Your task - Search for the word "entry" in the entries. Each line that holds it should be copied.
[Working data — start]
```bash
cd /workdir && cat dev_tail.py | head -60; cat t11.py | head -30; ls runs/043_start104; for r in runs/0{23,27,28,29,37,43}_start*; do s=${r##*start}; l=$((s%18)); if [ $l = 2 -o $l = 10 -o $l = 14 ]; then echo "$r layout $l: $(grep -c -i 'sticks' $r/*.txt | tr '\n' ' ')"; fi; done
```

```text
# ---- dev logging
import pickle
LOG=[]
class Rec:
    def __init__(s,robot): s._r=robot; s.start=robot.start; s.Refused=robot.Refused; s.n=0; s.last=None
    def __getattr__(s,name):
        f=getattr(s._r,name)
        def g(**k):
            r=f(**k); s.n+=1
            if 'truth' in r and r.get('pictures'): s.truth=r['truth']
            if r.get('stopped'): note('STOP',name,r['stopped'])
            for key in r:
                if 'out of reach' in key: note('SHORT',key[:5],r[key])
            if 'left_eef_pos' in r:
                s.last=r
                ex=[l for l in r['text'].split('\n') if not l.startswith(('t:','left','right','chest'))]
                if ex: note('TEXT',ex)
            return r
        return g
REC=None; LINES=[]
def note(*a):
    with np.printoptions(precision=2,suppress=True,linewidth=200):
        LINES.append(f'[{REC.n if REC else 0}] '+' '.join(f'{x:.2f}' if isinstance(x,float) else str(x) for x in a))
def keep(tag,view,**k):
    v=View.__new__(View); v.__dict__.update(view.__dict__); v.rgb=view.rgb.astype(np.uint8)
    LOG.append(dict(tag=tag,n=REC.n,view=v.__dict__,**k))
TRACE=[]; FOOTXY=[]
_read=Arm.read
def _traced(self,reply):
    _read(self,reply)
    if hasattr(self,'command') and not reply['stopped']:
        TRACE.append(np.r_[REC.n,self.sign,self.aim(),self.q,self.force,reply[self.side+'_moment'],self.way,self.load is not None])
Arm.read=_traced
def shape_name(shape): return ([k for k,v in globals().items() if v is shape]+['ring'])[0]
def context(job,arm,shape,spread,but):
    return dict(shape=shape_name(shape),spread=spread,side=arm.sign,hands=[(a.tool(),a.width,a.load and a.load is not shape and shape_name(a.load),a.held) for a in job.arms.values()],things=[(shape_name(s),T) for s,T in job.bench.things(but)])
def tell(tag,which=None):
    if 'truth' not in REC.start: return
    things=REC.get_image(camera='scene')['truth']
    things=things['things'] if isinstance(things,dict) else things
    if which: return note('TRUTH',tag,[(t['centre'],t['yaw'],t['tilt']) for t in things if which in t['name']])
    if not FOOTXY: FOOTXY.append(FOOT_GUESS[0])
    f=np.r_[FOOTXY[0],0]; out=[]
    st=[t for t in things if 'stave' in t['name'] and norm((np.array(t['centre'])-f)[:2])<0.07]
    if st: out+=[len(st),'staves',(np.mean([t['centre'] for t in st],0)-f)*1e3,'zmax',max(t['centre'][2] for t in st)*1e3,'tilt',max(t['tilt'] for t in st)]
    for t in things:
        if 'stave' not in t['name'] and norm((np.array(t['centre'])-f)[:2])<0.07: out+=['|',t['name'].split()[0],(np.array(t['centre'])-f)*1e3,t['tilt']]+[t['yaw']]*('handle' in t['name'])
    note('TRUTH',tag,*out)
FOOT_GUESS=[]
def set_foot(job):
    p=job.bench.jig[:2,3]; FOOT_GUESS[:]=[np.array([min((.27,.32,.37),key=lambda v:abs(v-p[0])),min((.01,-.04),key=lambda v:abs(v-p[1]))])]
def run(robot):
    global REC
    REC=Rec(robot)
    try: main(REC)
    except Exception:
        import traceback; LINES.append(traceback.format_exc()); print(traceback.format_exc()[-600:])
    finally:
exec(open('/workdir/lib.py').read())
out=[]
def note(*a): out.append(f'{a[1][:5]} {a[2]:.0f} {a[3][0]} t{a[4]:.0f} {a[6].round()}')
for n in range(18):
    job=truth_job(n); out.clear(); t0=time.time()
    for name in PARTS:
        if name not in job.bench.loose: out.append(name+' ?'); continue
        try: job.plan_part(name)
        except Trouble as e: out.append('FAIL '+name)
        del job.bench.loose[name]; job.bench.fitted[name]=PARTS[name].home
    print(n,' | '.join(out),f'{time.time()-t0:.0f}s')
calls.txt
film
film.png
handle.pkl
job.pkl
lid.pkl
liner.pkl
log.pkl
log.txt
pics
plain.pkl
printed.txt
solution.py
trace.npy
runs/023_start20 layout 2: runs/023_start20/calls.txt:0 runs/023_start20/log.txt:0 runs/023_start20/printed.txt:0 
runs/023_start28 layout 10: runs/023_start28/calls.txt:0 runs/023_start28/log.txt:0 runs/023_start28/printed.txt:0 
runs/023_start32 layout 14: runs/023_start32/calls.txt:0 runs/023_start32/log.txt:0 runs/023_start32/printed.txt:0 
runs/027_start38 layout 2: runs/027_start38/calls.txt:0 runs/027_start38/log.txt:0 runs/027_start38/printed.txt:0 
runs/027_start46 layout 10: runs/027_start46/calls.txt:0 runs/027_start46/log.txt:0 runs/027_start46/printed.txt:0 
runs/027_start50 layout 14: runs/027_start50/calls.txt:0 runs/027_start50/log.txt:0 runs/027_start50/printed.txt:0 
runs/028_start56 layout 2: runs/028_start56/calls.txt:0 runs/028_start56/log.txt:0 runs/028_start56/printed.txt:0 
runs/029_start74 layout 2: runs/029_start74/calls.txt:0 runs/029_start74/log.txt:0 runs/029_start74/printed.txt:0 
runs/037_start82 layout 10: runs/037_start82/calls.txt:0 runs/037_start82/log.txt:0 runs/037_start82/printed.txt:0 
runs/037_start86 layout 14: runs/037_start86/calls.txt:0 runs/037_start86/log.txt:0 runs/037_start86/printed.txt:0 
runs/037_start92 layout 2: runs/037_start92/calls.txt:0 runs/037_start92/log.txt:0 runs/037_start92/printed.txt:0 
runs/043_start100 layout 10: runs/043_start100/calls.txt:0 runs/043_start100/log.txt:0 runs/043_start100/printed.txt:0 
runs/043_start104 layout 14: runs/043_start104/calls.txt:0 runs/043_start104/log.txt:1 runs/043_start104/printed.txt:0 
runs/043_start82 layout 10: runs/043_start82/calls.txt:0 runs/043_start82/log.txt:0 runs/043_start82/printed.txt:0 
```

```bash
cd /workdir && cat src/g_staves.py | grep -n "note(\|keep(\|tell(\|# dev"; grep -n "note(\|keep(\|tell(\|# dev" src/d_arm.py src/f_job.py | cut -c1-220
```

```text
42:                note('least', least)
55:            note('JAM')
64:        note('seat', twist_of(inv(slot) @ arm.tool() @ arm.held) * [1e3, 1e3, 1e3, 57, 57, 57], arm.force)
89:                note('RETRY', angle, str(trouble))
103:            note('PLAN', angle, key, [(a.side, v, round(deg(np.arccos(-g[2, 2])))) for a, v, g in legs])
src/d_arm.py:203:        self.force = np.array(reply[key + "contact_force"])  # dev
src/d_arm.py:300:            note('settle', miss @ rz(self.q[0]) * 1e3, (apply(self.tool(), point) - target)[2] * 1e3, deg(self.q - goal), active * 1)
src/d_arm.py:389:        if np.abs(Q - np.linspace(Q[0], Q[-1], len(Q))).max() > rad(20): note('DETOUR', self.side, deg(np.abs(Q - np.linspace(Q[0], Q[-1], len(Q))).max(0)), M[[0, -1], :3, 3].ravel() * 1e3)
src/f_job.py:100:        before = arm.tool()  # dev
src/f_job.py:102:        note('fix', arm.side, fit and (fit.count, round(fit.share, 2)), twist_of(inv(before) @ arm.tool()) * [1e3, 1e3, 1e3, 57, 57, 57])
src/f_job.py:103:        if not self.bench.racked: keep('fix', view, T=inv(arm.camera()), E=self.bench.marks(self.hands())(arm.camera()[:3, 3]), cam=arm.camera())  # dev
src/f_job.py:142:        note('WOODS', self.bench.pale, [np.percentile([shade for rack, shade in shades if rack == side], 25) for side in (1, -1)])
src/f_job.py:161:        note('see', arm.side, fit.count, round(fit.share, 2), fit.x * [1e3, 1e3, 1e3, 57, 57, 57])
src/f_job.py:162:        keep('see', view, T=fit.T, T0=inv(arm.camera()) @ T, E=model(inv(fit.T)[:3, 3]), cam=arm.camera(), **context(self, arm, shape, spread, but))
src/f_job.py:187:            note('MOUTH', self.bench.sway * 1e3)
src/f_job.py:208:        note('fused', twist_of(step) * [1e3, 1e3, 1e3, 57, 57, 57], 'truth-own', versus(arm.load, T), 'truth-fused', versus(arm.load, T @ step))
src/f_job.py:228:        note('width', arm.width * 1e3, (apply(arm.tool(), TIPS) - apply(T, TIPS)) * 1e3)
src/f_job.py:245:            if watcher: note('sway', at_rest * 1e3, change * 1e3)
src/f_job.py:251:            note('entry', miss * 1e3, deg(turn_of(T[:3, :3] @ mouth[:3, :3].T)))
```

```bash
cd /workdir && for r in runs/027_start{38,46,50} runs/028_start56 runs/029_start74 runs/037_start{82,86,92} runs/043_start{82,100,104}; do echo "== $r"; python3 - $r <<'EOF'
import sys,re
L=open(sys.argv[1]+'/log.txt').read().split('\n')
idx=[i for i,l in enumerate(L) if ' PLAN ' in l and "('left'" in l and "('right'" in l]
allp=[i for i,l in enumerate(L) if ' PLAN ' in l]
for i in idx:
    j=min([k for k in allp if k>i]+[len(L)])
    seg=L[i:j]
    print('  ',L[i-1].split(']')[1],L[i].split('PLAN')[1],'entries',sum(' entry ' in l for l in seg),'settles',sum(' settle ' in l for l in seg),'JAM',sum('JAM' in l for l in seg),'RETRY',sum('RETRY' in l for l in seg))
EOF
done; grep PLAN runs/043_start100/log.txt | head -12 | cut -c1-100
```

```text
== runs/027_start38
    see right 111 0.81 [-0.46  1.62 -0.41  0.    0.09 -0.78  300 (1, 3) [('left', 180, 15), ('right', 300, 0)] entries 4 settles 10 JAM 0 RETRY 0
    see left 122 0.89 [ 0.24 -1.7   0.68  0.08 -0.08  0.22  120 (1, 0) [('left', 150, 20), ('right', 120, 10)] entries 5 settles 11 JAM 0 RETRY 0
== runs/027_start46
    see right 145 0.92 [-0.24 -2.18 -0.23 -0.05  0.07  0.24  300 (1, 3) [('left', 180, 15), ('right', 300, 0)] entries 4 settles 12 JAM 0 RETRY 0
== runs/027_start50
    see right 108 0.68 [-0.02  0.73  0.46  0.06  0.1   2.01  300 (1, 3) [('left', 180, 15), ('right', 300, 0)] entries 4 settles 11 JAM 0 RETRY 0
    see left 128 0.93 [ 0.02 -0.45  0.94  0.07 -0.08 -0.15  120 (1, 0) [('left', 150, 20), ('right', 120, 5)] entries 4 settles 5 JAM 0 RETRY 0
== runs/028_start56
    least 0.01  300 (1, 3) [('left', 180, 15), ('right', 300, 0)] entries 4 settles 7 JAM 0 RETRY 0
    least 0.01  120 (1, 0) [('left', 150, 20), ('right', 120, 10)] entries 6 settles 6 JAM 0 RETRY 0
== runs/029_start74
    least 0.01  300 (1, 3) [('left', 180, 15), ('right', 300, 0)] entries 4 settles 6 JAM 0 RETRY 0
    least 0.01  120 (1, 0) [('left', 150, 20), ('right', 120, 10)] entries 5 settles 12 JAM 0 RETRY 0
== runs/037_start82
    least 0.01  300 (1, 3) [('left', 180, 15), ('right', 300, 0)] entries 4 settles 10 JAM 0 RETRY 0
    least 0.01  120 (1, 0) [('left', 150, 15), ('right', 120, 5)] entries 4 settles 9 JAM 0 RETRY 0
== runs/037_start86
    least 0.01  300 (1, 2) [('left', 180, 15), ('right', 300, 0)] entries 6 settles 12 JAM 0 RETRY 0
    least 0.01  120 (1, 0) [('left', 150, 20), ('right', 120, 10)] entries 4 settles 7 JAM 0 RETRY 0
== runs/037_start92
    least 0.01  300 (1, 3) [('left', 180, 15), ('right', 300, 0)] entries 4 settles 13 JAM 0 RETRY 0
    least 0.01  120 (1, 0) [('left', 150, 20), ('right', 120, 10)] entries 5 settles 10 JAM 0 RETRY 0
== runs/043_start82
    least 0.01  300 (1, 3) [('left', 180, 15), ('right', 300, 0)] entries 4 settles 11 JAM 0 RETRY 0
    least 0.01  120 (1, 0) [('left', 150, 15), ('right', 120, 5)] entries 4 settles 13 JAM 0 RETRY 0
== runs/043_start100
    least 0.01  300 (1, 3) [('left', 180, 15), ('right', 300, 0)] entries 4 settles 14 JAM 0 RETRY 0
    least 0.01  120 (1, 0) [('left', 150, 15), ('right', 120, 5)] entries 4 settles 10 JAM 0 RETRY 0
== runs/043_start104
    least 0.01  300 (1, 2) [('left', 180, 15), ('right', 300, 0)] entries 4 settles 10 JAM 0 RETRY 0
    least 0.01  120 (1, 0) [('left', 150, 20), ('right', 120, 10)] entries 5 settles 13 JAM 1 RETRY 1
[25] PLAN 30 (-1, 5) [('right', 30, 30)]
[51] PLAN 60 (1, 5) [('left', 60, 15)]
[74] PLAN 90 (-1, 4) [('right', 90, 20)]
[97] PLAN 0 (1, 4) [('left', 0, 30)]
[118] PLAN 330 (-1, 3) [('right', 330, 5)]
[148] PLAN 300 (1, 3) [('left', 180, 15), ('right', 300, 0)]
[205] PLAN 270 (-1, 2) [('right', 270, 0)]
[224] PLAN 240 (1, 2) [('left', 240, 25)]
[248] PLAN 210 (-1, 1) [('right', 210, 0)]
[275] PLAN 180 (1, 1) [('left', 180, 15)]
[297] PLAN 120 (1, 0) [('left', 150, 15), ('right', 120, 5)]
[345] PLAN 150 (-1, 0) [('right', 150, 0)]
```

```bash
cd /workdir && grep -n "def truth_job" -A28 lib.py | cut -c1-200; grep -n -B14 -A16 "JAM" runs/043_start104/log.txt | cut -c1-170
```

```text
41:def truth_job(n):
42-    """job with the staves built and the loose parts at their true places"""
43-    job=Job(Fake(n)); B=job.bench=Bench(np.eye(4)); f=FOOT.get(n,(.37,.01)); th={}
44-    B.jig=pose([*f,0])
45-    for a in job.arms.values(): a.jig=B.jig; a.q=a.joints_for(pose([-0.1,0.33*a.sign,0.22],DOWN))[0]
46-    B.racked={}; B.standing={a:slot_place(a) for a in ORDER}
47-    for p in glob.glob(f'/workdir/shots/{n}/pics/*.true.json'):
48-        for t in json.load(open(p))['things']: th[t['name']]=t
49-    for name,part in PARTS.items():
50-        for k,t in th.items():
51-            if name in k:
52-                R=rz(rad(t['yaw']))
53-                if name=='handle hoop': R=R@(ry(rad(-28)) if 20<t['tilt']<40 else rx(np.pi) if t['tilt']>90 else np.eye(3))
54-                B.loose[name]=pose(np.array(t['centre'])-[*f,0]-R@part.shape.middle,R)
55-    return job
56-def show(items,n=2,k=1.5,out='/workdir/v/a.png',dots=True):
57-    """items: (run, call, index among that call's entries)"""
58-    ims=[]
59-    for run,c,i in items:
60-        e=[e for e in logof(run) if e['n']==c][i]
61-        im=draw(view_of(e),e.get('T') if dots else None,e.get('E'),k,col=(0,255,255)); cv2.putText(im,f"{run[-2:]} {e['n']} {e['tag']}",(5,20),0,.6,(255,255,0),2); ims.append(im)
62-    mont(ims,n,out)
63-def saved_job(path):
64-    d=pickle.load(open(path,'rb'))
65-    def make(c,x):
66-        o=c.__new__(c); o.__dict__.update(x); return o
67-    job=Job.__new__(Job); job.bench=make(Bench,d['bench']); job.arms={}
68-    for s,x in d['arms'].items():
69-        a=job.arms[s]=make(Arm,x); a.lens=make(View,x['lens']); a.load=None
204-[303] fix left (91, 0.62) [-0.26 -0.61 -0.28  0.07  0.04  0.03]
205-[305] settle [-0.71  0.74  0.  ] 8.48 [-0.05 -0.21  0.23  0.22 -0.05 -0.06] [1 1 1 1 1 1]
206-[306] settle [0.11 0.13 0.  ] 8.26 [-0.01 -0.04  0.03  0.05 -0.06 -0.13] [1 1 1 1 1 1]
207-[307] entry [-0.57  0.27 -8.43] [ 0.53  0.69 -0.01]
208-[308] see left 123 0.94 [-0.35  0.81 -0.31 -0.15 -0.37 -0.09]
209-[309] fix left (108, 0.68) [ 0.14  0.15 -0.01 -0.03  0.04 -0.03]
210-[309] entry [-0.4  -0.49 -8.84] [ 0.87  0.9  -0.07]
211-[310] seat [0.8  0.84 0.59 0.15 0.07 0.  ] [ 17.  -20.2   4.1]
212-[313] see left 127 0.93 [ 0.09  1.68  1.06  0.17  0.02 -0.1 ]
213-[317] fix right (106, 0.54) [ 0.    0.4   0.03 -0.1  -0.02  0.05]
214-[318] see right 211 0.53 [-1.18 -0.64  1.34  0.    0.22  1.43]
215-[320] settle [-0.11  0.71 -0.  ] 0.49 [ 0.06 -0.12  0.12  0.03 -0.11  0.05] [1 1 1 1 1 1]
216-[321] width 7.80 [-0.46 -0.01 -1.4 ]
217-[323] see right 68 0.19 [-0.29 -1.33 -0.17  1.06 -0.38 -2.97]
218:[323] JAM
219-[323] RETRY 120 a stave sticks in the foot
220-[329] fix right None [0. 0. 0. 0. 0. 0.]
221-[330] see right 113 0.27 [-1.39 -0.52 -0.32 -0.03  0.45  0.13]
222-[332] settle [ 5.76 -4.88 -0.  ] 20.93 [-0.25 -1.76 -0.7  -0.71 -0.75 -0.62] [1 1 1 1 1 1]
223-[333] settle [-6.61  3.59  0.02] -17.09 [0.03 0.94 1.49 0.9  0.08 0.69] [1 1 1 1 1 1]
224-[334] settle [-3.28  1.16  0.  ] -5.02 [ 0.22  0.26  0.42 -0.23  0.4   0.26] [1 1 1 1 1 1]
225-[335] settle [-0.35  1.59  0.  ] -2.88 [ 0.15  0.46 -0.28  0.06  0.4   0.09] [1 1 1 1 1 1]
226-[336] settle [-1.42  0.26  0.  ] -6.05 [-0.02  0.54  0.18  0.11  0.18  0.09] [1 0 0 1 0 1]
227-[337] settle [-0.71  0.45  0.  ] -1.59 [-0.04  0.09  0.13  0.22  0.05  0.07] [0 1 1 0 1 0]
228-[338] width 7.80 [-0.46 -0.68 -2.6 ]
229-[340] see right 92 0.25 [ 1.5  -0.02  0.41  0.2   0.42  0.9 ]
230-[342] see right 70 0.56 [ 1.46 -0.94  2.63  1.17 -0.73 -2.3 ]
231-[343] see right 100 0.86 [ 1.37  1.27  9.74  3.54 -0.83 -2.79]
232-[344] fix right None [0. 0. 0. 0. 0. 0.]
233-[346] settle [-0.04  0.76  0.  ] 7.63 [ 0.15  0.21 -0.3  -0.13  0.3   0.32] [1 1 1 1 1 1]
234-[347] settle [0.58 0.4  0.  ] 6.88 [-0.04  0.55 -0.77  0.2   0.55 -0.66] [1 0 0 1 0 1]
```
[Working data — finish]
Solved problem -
src/f_job.py:251:            note('entry', miss * 1e3, deg(turn_of(T[:3, :3] @ mouth[:3, :3].T)))
    print('  ',L[i-1].split(']')[1],L[i].split('PLAN')[1],'entries',sum(' entry ' in l for l in seg),'settles',sum(' settle ' in l for l in seg),'JAM',sum('JAM' in l for l in seg),'RETRY',sum('RETRY' in l for l in seg))
207-[307] entry [-0.57  0.27 -8.43] [ 0.53  0.69 -0.01]
210-[309] entry [-0.4  -0.49 -8.84] [ 0.87  0.9  -0.07]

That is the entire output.